With a flick, the room filled with white light. The walls were brown and dull, save for some hung calendars and stapled reports streaked with pink highlighter. The space was small; the doctor could touch both walls with outstretched arms. It was also crowded: filled with red buckets, mops, and yellow warning signs. In the middle of the room, a short woman wearing elegant, white pants and a scarlet blouse stared at him expectantly, with her arms crossed over her chest. Her hazel eyes were surrounded in a soft tint of green, which grew fainter as it neared her black irises. Atop glistening streams of jet-black straight hair, she wore the emerald hat that had paralyzed the doctor before.
“Barbara.”
“What the fuck is wrong with you, Jon? I’ve been spamming your cell for weeks. I tried going to your house last Tuesday, I called you sister and she—”
“You called my sister?”
“I know, Jon, but what else do you want me to do? You just up and vanish that night at my house, and I don’t know anyone else who can help me. They all look at me like I’ve gone insane. And you’re out here acting like nothing’s going on, saying shit like ‘I only hope he rests in peace’ like you know for sure what happened to him!”
“Barbara.” Dr. Morrisey, starting to regain his composure, readjusted his glasses and fixed his clothes. “We do know for sure. Jeremiah died in his sleep, of pneumonia. I’m sorry I’ve been blowing you off, but I don’t want to keep having to remember what happened to my best friend every time we talk, just because you won’t accept that some people just die.”
“Did you forget everything I told you Tuesday? How he started acting all weird, all distant before he passed? How his voice would wander off in the middle of a conversation? He wasn’t like that before; I know when something’s going on with my husband. What about the vials, Jon? Neither of us knew about them, Miah told both of us that he never went through a Videat extraction. Yet I find a box with four of his memories. Stacked on top of his clothes, in the middle of our closet, as if he wanted me to find it.”
“Sure, Jeremiah never told me he went through Videat, but I didn’t know everything about him. You know we started drifting apart towards the end as well. For all we know he changed his mind about it but was too proud to show you. Specially after the way you’ve abused yourself—”
“Don’t come at me with that. As if you’ve done any better.”
“I have, as a matter of fact. I can still tell my dreams apart from other peoples’.”

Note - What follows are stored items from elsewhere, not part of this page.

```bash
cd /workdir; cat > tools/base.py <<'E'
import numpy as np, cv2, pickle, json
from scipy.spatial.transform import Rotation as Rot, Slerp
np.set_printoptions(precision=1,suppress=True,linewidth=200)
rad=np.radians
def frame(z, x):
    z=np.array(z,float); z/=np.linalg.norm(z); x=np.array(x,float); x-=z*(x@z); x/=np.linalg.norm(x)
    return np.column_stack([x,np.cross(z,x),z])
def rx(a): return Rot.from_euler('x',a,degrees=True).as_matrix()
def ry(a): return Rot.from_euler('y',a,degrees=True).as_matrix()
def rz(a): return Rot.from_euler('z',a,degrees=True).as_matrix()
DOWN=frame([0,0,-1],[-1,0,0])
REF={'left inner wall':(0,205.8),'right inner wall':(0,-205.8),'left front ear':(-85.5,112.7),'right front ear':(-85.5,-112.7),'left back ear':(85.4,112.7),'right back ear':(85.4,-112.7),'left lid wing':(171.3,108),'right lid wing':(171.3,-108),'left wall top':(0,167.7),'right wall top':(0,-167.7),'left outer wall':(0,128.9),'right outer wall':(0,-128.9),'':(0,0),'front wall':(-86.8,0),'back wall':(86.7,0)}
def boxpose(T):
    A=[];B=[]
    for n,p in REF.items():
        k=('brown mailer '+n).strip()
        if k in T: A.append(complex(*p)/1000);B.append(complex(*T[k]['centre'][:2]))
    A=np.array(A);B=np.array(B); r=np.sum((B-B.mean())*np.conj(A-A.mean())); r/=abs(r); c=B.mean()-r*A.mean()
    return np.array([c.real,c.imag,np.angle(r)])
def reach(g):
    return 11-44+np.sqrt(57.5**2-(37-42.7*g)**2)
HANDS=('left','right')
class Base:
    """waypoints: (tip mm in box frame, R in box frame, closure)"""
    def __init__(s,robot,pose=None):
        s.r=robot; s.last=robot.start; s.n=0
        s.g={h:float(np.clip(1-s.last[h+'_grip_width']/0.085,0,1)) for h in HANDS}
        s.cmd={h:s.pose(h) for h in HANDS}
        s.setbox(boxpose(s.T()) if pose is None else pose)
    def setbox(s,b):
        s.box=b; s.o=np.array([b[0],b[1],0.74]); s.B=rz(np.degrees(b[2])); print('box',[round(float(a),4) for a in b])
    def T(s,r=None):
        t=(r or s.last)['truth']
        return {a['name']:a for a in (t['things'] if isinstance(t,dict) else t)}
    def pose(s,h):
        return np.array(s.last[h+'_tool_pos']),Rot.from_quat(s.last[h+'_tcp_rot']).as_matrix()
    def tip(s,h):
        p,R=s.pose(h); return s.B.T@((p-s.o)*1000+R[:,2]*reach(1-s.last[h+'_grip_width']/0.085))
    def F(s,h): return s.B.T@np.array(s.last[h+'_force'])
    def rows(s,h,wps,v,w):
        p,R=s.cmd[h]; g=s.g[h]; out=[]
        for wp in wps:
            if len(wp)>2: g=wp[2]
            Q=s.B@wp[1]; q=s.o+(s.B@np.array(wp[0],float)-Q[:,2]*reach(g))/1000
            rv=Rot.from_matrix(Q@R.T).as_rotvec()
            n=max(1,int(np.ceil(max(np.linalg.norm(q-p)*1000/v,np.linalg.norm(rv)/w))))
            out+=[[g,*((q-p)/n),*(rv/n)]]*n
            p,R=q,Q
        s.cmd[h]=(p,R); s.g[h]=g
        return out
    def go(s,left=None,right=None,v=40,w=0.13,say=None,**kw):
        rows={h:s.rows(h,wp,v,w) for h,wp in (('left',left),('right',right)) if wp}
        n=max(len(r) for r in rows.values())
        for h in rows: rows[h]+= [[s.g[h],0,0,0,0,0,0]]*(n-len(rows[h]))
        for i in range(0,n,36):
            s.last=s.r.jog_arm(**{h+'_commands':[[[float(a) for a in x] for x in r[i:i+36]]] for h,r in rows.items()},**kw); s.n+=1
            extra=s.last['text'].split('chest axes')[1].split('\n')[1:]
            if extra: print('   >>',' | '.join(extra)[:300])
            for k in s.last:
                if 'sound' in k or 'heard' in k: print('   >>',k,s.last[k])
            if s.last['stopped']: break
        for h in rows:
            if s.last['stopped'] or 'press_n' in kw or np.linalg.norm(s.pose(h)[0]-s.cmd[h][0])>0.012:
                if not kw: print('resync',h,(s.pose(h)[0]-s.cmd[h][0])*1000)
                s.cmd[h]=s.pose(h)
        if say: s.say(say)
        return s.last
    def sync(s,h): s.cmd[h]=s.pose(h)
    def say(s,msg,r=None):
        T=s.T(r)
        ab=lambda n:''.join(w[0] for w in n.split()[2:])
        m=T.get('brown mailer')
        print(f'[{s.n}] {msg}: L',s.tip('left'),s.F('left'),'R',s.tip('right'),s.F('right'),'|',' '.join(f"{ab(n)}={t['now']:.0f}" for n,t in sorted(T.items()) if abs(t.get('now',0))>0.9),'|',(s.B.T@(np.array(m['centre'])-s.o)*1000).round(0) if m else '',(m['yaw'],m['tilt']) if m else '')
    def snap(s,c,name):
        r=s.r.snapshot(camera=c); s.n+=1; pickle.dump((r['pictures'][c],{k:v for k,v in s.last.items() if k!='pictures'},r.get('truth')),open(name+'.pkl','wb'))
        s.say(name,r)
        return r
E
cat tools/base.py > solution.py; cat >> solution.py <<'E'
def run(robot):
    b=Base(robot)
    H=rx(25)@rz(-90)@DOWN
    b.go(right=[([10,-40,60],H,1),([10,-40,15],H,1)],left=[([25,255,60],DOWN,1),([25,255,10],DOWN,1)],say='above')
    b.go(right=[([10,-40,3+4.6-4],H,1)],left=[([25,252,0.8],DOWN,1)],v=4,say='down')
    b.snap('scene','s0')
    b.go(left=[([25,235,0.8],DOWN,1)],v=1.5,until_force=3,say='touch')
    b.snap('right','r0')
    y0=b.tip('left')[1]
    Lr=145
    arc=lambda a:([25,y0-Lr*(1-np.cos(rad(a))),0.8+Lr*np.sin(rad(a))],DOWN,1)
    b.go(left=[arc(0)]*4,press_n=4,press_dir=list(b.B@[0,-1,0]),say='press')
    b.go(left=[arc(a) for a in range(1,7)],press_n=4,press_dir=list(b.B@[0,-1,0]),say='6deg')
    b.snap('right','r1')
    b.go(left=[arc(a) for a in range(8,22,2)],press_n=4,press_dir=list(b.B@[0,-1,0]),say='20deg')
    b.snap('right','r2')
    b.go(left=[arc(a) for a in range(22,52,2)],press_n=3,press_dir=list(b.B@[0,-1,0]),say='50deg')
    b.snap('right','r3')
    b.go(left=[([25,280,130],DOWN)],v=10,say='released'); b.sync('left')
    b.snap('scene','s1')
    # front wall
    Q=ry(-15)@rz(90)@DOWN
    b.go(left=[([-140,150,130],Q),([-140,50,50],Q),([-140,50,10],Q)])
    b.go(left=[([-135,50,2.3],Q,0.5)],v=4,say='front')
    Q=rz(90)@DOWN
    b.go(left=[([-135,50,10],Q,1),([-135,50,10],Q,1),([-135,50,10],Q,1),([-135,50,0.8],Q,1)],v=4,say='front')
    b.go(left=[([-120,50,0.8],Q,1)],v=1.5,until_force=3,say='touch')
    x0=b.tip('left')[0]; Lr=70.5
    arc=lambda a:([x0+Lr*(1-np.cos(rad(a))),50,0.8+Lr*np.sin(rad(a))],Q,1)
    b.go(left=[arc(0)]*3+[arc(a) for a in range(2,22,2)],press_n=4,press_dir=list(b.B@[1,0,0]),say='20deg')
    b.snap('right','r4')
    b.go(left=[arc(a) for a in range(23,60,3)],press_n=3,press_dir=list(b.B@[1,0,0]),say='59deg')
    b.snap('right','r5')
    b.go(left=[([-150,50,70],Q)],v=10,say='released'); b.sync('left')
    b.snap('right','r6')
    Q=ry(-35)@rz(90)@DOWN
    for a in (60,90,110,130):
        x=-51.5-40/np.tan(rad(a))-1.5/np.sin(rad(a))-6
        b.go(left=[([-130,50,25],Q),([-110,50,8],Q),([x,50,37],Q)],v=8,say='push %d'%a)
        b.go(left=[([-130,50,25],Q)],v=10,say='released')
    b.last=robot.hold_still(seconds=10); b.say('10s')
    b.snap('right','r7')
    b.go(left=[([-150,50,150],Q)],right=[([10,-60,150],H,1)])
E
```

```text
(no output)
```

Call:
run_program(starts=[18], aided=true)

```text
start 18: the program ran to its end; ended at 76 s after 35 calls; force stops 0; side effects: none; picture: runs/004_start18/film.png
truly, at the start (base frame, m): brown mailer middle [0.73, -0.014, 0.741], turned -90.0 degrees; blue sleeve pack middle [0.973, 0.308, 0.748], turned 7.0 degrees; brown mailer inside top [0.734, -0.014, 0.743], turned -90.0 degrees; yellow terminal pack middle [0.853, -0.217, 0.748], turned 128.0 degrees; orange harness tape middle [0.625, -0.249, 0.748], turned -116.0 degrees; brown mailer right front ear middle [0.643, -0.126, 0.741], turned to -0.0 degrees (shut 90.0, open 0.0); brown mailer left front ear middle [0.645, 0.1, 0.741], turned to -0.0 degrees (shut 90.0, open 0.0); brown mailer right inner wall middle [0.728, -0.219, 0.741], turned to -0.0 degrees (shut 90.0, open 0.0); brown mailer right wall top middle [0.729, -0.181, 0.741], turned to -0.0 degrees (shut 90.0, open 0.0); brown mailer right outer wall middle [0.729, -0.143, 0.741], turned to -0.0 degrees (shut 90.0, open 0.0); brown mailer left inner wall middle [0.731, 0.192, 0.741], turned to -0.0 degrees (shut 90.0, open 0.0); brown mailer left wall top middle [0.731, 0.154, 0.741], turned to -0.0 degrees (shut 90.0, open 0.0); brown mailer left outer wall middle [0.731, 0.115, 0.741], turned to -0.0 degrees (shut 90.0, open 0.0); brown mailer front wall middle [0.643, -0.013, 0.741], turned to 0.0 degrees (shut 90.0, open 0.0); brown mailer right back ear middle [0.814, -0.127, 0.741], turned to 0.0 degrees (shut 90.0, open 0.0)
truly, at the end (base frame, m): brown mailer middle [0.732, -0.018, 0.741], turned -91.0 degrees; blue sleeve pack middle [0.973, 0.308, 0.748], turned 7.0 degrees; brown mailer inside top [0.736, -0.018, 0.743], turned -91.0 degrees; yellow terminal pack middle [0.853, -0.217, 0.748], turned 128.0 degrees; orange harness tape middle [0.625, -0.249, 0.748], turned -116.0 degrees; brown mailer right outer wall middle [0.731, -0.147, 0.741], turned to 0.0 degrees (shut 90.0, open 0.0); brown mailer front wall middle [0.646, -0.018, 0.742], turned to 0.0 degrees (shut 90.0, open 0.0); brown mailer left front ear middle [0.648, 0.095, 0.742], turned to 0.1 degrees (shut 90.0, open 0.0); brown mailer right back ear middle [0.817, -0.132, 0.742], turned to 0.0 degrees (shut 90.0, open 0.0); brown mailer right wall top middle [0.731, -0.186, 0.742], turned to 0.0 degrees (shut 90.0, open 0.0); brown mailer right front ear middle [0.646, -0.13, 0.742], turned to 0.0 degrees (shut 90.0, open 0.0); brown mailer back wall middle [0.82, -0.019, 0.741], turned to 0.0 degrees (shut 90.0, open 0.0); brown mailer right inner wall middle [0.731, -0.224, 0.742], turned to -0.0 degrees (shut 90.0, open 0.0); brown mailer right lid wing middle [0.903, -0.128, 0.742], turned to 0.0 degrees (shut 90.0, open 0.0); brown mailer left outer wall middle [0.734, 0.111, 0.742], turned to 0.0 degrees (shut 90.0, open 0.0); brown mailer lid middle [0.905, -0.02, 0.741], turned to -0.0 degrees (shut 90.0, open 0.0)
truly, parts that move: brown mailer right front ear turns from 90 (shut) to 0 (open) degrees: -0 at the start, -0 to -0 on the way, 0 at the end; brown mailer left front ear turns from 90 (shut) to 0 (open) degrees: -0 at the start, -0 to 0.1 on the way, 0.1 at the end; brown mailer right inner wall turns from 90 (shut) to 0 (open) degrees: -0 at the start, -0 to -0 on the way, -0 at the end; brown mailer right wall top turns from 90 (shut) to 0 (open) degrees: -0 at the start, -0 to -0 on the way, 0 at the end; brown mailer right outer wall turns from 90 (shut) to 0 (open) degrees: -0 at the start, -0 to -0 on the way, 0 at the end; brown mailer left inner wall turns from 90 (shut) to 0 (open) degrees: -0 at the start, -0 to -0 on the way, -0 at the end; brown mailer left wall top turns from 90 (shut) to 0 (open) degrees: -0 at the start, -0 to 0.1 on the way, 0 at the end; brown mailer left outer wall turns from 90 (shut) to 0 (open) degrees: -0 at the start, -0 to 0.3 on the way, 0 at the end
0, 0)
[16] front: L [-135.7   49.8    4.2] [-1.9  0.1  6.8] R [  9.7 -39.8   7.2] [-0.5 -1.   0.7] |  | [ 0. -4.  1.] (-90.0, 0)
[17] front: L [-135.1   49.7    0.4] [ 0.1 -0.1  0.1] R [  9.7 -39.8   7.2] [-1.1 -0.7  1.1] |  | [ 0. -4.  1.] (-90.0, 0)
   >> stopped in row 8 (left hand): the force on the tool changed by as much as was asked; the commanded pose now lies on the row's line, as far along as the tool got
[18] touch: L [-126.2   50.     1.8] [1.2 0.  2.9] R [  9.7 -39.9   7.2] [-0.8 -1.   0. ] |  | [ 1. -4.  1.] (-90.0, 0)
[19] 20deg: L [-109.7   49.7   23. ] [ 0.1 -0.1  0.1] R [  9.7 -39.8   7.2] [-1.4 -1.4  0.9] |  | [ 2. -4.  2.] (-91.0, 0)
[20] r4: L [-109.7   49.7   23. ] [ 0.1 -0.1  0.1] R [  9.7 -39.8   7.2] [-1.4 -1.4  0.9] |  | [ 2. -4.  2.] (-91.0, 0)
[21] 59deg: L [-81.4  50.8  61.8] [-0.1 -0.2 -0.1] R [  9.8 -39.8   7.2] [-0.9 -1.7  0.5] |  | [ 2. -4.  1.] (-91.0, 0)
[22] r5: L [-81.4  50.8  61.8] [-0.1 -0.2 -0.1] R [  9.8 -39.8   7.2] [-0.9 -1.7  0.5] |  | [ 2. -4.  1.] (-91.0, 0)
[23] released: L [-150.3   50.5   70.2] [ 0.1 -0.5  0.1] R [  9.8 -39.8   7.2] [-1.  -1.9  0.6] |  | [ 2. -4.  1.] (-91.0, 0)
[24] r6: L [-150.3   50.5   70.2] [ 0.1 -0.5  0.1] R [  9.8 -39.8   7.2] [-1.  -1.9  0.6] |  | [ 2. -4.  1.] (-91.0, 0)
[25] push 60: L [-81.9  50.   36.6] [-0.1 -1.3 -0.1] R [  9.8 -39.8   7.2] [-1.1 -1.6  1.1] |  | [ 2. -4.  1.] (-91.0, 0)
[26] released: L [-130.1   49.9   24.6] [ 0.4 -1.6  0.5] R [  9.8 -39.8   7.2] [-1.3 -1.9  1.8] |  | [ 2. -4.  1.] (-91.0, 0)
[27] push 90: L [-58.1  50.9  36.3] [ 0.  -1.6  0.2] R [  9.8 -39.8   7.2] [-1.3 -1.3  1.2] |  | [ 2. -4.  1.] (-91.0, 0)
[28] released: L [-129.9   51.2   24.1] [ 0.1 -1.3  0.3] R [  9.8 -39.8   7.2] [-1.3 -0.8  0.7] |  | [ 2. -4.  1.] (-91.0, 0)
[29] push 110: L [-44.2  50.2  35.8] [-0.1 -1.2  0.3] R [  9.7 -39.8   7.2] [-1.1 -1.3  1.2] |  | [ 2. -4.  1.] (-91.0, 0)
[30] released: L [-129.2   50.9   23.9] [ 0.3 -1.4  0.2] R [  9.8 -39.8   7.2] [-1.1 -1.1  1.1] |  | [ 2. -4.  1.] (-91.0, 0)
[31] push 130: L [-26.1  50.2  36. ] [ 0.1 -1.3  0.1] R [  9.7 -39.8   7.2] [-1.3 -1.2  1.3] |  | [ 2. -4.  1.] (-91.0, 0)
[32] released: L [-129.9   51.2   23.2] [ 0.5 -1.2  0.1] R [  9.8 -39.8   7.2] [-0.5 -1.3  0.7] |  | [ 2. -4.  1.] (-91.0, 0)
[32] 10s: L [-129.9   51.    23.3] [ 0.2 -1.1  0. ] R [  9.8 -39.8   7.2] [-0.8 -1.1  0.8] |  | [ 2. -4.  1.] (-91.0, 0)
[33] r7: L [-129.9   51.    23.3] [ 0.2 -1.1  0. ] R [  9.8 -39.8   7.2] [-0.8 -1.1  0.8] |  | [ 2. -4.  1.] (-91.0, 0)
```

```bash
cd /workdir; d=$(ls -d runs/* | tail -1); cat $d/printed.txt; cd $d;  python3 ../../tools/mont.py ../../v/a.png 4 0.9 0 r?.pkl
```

This comment made Barbara snap her eyes away from the doctor’s. She glared at a corner of the janitor closet, and in a fit of frustrated determination, she moved towards it. She retrieved a brown box from where she had left it, tucked underneath the head of a broom. With tears beginning to pool under her eyes, she pushed the box into the doctor’s chest. He opened it slowly, revealing four syringes shimmering with a fluorescent, green solution. They were ordered with orange numbers written atop each one.
“I just want you to check, Jon. You know I can’t take the injection myself.”
“And whose fault is that?”
“I know you hate me now, but he was like a brother to you. Miah knew I can’t take Videats anymore, so this must be meant for you. Even if you refuse to believe me, you owe it to him to hear him out.”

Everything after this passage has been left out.